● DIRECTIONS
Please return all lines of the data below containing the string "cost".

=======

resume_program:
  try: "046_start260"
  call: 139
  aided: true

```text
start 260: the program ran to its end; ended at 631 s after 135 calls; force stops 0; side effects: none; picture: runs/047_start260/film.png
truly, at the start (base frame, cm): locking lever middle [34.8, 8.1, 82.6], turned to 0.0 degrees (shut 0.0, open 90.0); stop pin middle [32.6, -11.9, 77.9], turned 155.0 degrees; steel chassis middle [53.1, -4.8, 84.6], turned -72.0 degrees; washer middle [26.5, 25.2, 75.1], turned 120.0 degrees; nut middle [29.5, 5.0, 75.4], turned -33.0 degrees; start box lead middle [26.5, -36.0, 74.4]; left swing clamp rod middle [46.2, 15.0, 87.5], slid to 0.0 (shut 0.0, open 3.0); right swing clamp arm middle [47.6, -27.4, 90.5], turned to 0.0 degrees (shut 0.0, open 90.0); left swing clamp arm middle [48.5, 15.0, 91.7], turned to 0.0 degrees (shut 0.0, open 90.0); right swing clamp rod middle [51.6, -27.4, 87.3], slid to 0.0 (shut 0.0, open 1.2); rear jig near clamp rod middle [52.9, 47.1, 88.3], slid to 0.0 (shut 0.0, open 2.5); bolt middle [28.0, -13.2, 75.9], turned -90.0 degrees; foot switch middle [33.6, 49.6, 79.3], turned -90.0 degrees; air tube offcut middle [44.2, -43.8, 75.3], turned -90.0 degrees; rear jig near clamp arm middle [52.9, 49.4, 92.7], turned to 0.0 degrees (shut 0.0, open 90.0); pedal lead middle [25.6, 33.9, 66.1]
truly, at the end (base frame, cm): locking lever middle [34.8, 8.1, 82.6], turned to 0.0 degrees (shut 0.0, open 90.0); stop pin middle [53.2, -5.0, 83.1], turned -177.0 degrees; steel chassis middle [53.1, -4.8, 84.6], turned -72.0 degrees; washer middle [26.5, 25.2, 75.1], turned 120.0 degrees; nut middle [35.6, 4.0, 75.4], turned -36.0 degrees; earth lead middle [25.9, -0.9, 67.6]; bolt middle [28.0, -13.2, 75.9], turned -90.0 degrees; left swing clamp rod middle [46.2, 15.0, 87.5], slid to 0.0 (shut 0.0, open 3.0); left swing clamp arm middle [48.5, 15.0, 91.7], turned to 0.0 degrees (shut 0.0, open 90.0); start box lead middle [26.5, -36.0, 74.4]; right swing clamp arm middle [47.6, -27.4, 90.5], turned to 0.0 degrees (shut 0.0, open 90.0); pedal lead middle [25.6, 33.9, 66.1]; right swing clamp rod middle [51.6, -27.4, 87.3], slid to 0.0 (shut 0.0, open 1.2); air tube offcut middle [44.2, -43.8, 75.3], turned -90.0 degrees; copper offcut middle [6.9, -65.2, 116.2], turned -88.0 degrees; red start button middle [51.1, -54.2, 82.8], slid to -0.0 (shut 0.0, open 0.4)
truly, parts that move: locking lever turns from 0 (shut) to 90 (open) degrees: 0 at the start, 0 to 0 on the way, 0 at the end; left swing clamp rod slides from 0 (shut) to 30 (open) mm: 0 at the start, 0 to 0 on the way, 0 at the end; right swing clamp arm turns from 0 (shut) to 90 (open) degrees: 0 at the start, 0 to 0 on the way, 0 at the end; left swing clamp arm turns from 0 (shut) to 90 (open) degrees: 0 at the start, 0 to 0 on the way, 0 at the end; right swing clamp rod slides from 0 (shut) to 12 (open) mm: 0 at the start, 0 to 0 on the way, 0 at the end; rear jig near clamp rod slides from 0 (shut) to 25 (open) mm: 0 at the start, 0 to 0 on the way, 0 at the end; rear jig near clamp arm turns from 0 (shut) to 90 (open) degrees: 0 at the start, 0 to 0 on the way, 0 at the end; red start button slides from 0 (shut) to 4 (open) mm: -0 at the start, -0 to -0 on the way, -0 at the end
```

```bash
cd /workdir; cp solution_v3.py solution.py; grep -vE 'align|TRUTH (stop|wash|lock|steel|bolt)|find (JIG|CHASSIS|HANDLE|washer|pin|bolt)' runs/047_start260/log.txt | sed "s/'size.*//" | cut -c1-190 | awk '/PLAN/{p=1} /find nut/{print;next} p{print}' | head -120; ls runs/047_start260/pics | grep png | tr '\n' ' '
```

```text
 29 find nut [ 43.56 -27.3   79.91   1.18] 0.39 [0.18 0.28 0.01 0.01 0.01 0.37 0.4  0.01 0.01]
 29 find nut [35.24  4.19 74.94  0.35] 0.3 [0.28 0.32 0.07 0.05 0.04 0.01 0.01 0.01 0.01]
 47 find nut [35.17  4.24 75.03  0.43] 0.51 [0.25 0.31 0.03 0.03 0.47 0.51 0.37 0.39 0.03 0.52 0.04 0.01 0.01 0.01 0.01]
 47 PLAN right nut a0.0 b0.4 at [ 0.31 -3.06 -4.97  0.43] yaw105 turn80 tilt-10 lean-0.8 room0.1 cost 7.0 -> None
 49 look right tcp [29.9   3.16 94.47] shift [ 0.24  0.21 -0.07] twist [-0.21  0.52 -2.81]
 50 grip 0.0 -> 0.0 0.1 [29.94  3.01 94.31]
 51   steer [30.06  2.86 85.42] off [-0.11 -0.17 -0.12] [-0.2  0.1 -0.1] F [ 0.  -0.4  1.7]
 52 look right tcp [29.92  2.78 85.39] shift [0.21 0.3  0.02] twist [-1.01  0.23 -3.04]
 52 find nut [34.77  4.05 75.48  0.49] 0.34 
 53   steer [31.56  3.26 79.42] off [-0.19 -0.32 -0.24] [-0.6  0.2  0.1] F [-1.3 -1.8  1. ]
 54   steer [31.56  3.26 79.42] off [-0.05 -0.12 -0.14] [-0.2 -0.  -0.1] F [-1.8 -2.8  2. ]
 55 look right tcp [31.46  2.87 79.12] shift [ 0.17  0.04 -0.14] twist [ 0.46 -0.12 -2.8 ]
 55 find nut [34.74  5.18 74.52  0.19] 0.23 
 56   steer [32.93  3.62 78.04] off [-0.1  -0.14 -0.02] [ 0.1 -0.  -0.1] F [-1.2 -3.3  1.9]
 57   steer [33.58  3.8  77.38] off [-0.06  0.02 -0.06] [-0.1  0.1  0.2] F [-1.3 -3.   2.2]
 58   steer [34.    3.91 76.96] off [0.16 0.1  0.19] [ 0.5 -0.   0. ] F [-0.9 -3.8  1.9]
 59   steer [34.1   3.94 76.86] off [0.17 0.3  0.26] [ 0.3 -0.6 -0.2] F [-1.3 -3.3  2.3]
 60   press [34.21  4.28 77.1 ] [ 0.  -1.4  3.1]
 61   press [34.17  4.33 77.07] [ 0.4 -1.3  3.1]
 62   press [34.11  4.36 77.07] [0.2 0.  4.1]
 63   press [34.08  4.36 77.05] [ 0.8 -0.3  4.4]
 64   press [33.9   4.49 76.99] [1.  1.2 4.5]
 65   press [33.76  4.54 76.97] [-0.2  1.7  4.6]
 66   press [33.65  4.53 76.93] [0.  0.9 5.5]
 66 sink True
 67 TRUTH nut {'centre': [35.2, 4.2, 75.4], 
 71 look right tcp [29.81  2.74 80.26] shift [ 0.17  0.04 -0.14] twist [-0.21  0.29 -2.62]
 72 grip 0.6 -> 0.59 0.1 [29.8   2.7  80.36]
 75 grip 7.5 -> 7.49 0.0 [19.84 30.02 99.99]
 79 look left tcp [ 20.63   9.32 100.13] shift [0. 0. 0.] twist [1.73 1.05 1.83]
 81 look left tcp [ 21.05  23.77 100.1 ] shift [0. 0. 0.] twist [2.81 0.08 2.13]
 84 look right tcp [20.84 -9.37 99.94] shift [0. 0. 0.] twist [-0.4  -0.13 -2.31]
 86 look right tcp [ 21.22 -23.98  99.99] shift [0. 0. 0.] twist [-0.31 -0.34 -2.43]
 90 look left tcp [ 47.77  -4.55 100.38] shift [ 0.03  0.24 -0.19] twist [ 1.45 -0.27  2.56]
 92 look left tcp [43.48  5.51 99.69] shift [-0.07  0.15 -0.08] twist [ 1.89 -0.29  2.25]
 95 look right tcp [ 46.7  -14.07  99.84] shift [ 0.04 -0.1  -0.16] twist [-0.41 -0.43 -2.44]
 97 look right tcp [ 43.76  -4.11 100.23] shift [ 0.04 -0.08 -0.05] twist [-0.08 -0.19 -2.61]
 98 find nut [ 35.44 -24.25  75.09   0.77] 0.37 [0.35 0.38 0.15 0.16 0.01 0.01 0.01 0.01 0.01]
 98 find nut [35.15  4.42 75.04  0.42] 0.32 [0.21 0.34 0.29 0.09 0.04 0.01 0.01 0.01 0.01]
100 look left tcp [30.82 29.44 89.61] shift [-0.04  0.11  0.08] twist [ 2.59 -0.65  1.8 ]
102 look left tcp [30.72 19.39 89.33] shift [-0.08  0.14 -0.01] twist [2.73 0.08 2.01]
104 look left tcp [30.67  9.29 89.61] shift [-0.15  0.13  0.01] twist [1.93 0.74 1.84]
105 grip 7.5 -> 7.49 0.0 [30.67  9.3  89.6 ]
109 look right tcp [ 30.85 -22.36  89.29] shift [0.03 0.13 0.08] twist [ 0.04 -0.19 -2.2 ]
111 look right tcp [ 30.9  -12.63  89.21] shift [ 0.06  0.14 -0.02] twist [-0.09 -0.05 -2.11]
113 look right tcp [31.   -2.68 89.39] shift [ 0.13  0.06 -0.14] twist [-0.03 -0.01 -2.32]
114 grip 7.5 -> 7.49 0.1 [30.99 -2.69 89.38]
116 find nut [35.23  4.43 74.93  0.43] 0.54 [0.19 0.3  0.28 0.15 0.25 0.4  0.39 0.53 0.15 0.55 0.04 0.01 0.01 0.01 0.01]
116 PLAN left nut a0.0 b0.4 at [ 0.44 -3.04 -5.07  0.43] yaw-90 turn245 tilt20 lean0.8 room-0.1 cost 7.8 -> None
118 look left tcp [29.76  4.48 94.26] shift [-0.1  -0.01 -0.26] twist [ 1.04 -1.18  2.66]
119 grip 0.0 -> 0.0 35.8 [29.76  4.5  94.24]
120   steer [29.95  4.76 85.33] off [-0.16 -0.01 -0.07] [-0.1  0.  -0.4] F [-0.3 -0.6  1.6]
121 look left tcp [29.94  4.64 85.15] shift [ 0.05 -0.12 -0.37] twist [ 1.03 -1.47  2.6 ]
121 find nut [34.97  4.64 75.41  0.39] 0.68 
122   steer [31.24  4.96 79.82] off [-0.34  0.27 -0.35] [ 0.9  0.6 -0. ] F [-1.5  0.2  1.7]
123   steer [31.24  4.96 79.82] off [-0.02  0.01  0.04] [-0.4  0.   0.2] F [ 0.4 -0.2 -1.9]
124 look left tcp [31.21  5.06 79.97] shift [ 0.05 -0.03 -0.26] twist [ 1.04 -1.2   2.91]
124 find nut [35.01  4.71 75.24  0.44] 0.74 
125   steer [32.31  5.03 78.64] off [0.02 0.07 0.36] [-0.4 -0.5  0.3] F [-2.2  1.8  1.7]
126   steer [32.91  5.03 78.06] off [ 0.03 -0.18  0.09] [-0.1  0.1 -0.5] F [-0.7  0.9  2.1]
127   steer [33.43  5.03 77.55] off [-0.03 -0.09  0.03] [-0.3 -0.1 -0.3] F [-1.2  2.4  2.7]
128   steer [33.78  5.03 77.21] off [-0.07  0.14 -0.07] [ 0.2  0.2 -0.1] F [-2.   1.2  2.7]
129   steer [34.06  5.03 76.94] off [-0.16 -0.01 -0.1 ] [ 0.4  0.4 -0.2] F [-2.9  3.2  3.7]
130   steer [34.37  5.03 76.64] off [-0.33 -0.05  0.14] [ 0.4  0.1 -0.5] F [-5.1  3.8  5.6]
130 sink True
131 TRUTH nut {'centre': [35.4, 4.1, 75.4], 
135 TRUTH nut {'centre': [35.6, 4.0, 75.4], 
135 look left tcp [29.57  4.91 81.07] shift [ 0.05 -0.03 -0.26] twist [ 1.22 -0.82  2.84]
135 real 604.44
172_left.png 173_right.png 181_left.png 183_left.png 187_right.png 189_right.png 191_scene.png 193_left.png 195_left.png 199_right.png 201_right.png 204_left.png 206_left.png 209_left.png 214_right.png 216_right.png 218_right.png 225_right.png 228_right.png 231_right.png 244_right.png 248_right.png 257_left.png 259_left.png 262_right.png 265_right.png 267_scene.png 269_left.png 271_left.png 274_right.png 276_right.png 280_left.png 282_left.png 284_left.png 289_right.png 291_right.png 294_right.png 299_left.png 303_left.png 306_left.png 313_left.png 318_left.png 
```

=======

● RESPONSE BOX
 47 PLAN right nut a0.0 b0.4 at [ 0.31 -3.06 -4.97  0.43] yaw105 turn80 tilt-10 lean-0.8 room0.1 cost 7.0 -> None
116 PLAN left nut a0.0 b0.4 at [ 0.44 -3.04 -5.07  0.43] yaw-90 turn245 tilt20 lean0.8 room-0.1 cost 7.8 -> None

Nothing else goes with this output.